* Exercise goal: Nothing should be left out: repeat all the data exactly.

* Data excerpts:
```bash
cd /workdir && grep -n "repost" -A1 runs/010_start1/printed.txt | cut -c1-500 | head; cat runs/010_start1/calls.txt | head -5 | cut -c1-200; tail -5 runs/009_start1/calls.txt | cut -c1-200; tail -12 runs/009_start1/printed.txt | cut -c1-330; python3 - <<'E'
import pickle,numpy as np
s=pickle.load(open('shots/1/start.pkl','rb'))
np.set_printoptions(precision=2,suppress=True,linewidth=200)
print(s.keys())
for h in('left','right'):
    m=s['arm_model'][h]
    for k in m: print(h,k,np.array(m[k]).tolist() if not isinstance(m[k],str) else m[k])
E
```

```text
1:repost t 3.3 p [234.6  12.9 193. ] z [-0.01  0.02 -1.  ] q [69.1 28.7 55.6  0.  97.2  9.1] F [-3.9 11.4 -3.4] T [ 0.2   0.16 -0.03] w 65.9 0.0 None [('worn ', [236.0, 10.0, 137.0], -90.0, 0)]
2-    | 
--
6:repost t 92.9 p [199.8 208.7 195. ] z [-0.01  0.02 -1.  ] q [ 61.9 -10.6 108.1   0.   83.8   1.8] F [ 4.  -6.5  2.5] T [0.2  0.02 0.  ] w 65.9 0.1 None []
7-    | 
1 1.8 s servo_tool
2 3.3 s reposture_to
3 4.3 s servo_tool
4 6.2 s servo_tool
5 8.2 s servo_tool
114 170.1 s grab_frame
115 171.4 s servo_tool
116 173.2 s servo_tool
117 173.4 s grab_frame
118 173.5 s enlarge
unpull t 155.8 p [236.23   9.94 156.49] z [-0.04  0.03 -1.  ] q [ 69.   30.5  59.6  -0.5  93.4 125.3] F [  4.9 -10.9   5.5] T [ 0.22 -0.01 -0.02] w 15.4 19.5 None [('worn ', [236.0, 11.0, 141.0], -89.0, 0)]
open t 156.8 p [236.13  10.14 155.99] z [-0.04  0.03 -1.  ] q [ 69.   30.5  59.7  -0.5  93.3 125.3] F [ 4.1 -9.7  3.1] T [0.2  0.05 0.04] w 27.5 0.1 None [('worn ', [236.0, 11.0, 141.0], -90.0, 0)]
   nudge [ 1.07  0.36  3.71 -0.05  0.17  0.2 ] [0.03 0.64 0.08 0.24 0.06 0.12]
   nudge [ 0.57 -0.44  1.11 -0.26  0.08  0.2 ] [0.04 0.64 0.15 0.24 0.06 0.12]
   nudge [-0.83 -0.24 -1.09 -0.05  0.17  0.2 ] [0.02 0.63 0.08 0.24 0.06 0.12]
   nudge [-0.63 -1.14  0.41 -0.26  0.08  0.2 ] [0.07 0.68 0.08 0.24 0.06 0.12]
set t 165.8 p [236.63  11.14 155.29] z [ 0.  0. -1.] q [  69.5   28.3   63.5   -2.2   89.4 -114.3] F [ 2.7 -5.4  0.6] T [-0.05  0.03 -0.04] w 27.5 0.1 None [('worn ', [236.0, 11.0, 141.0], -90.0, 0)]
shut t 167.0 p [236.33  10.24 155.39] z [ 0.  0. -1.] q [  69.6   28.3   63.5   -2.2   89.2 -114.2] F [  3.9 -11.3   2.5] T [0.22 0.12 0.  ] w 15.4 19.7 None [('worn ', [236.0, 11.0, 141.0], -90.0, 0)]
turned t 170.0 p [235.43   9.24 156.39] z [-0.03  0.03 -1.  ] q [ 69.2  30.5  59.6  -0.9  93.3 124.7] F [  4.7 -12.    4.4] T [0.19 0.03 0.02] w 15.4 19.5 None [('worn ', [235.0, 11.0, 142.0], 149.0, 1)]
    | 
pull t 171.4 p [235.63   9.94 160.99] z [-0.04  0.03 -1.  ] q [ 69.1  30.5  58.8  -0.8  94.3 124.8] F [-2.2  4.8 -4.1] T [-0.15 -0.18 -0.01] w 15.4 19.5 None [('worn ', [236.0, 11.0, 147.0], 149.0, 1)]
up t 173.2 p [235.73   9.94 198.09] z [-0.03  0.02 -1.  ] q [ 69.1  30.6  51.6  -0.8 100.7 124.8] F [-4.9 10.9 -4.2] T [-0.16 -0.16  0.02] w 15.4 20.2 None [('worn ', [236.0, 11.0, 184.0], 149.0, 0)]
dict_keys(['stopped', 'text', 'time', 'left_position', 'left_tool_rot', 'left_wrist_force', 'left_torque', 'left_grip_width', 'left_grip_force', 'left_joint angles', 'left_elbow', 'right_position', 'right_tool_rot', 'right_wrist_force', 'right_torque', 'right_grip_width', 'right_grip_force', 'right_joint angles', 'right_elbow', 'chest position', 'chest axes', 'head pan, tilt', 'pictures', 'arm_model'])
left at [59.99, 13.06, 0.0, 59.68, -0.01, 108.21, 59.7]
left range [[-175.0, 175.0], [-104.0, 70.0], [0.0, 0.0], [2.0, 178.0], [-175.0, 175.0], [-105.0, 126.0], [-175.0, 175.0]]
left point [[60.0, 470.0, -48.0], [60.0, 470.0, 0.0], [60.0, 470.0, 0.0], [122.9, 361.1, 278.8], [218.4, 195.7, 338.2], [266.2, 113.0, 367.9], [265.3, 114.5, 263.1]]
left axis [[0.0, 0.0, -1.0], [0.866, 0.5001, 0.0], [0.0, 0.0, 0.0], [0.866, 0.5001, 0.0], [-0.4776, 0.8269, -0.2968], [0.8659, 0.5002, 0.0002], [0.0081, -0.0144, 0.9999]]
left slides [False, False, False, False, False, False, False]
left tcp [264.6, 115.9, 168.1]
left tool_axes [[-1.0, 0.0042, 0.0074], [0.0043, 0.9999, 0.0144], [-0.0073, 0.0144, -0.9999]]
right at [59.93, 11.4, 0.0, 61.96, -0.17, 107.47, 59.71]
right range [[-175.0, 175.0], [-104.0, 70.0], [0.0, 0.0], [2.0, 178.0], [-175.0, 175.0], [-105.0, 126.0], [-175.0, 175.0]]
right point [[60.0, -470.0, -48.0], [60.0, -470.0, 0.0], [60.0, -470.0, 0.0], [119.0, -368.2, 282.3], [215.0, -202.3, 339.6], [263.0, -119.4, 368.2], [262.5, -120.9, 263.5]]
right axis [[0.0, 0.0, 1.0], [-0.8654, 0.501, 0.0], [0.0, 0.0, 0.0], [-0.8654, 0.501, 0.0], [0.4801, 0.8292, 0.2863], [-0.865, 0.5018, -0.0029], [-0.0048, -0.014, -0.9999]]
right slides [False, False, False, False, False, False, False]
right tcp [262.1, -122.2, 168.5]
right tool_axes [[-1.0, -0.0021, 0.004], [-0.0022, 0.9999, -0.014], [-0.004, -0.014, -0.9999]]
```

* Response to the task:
```bash
cd /workdir && grep -n "repost" -A1 runs/010_start1/printed.txt | cut -c1-500 | head; cat runs/010_start1/calls.txt | head -5 | cut -c1-200; tail -5 runs/009_start1/calls.txt | cut -c1-200; tail -12 runs/009_start1/printed.txt | cut -c1-330; python3 - <<'E'
import pickle,numpy as np
s=pickle.load(open('shots/1/start.pkl','rb'))
np.set_printoptions(precision=2,suppress=True,linewidth=200)
print(s.keys())
for h in('left','right'):
    m=s['arm_model'][h]
    for k in m: print(h,k,np.array(m[k]).tolist() if not isinstance(m[k],str) else m[k])
E
```

```text
1:repost t 3.3 p [234.6  12.9 193. ] z [-0.01  0.02 -1.  ] q [69.1 28.7 55.6  0.  97.2  9.1] F [-3.9 11.4 -3.4] T [ 0.2   0.16 -0.03] w 65.9 0.0 None [('worn ', [236.0, 10.0, 137.0], -90.0, 0)]
2-    | 
--
6:repost t 92.9 p [199.8 208.7 195. ] z [-0.01  0.02 -1.  ] q [ 61.9 -10.6 108.1   0.   83.8   1.8] F [ 4.  -6.5  2.5] T [0.2  0.02 0.  ] w 65.9 0.1 None []
7-    | 
1 1.8 s servo_tool
2 3.3 s reposture_to
3 4.3 s servo_tool
4 6.2 s servo_tool
5 8.2 s servo_tool
114 170.1 s grab_frame
115 171.4 s servo_tool
116 173.2 s servo_tool
117 173.4 s grab_frame
118 173.5 s enlarge
unpull t 155.8 p [236.23   9.94 156.49] z [-0.04  0.03 -1.  ] q [ 69.   30.5  59.6  -0.5  93.4 125.3] F [  4.9 -10.9   5.5] T [ 0.22 -0.01 -0.02] w 15.4 19.5 None [('worn ', [236.0, 11.0, 141.0], -89.0, 0)]
open t 156.8 p [236.13  10.14 155.99] z [-0.04  0.03 -1.  ] q [ 69.   30.5  59.7  -0.5  93.3 125.3] F [ 4.1 -9.7  3.1] T [0.2  0.05 0.04] w 27.5 0.1 None [('worn ', [236.0, 11.0, 141.0], -90.0, 0)]
   nudge [ 1.07  0.36  3.71 -0.05  0.17  0.2 ] [0.03 0.64 0.08 0.24 0.06 0.12]
   nudge [ 0.57 -0.44  1.11 -0.26  0.08  0.2 ] [0.04 0.64 0.15 0.24 0.06 0.12]
   nudge [-0.83 -0.24 -1.09 -0.05  0.17  0.2 ] [0.02 0.63 0.08 0.24 0.06 0.12]
   nudge [-0.63 -1.14  0.41 -0.26  0.08  0.2 ] [0.07 0.68 0.08 0.24 0.06 0.12]
set t 165.8 p [236.63  11.14 155.29] z [ 0.  0. -1.] q [  69.5   28.3   63.5   -2.2   89.4 -114.3] F [ 2.7 -5.4  0.6] T [-0.05  0.03 -0.04] w 27.5 0.1 None [('worn ', [236.0, 11.0, 141.0], -90.0, 0)]
shut t 167.0 p [236.33  10.24 155.39] z [ 0.  0. -1.] q [  69.6   28.3   63.5   -2.2   89.2 -114.2] F [  3.9 -11.3   2.5] T [0.22 0.12 0.  ] w 15.4 19.7 None [('worn ', [236.0, 11.0, 141.0], -90.0, 0)]
turned t 170.0 p [235.43   9.24 156.39] z [-0.03  0.03 -1.  ] q [ 69.2  30.5  59.6  -0.9  93.3 124.7] F [  4.7 -12.    4.4] T [0.19 0.03 0.02] w 15.4 19.5 None [('worn ', [235.0, 11.0, 142.0], 149.0, 1)]
    | 
pull t 171.4 p [235.63   9.94 160.99] z [-0.04  0.03 -1.  ] q [ 69.1  30.5  58.8  -0.8  94.3 124.8] F [-2.2  4.8 -4.1] T [-0.15 -0.18 -0.01] w 15.4 19.5 None [('worn ', [236.0, 11.0, 147.0], 149.0, 1)]
up t 173.2 p [235.73   9.94 198.09] z [-0.03  0.02 -1.  ] q [ 69.1  30.6  51.6  -0.8 100.7 124.8] F [-4.9 10.9 -4.2] T [-0.16 -0.16  0.02] w 15.4 20.2 None [('worn ', [236.0, 11.0, 184.0], 149.0, 0)]
dict_keys(['stopped', 'text', 'time', 'left_position', 'left_tool_rot', 'left_wrist_force', 'left_torque', 'left_grip_width', 'left_grip_force', 'left_joint angles', 'left_elbow', 'right_position', 'right_tool_rot', 'right_wrist_force', 'right_torque', 'right_grip_width', 'right_grip_force', 'right_joint angles', 'right_elbow', 'chest position', 'chest axes', 'head pan, tilt', 'pictures', 'arm_model'])
left at [59.99, 13.06, 0.0, 59.68, -0.01, 108.21, 59.7]
left range [[-175.0, 175.0], [-104.0, 70.0], [0.0, 0.0], [2.0, 178.0], [-175.0, 175.0], [-105.0, 126.0], [-175.0, 175.0]]
left point [[60.0, 470.0, -48.0], [60.0, 470.0, 0.0], [60.0, 470.0, 0.0], [122.9, 361.1, 278.8], [218.4, 195.7, 338.2], [266.2, 113.0, 367.9], [265.3, 114.5, 263.1]]
left axis [[0.0, 0.0, -1.0], [0.866, 0.5001, 0.0], [0.0, 0.0, 0.0], [0.866, 0.5001, 0.0], [-0.4776, 0.8269, -0.2968], [0.8659, 0.5002, 0.0002], [0.0081, -0.0144, 0.9999]]
left slides [False, False, False, False, False, False, False]
left tcp [264.6, 115.9, 168.1]
left tool_axes [[-1.0, 0.0042, 0.0074], [0.0043, 0.9999, 0.0144], [-0.0073, 0.0144, -0.9999]]
right at [59.93, 11.4, 0.0, 61.96, -0.17, 107.47, 59.71]
right range [[-175.0, 175.0], [-104.0, 70.0], [0.0, 0.0], [2.0, 178.0], [-175.0, 175.0], [-105.0, 126.0], [-175.0, 175.0]]
right point [[60.0, -470.0, -48.0], [60.0, -470.0, 0.0], [60.0, -470.0, 0.0], [119.0, -368.2, 282.3], [215.0, -202.3, 339.6], [263.0, -119.4, 368.2], [262.5, -120.9, 263.5]]
right axis [[0.0, 0.0, 1.0], [-0.8654, 0.501, 0.0], [0.0, 0.0, 0.0], [-0.8654, 0.501, 0.0], [0.4801, 0.8292, 0.2863], [-0.865, 0.5018, -0.0029], [-0.0048, -0.014, -0.9999]]
right slides [False, False, False, False, False, False, False]
right tcp [262.1, -122.2, 168.5]
right tool_axes [[-1.0, -0.0021, 0.004], [-0.0022, 0.9999, -0.014], [-0.004, -0.014, -0.9999]]
```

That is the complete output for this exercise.